Monday, June 29, 2009

Workers Unite!

As previously stated, I am keeping people updated on the CBC documentary, The Take. As a recap, the doc is about the worker's uprising in Argentina. In Argentina, jobs are scarce due to the collapse of the industrial sector which was brought about by contracts and agreements with the IMF.

Now, the labourers of these foreclosed factories are creating workers' assemblies to re-open the buildings and ensure their right to work. The workers refer to these assemblies as co-operatives: everybody has a say and everybody gets to work.



However, since the State and the Corporation are intrinsically linked, the workers are finding it very difficult to escape the bureaucratic process of making the factories 'legitimate'. This obstacle brings up the fundamental difference between the formal and informal markets.

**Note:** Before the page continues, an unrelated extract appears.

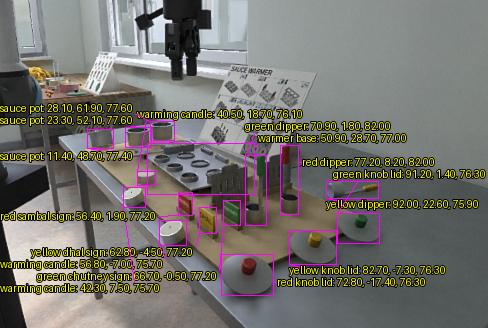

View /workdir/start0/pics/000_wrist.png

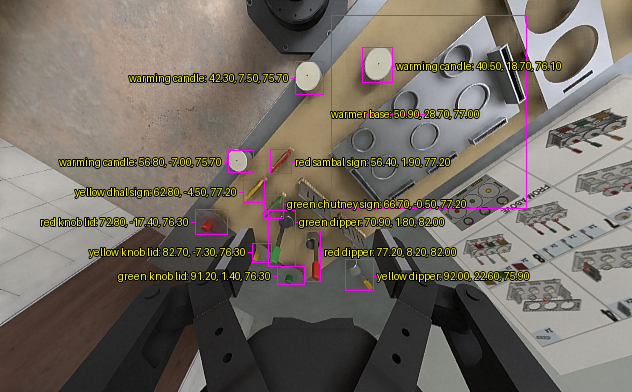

Formal markets are deemed legitimate by the State because they have completed and paid-off an authorized legal process. Informal markets are seen as illegitimate because of, what? Although safety and human rights regulations are benefits to the legitimization process, small businesses and entrepreneurs are failing in the market because they cannot afford legitimacy.

Secondly, those that can afford it are big businesses, major corporations, that also get tax relief and subsidies.

What about this legitimization process is fair?

Legitimacy should come from ownership of one's work and product as long as it does not impede or hurt another person's life.

Well, that is not really worth buying into, is it? How else would the rich get richer?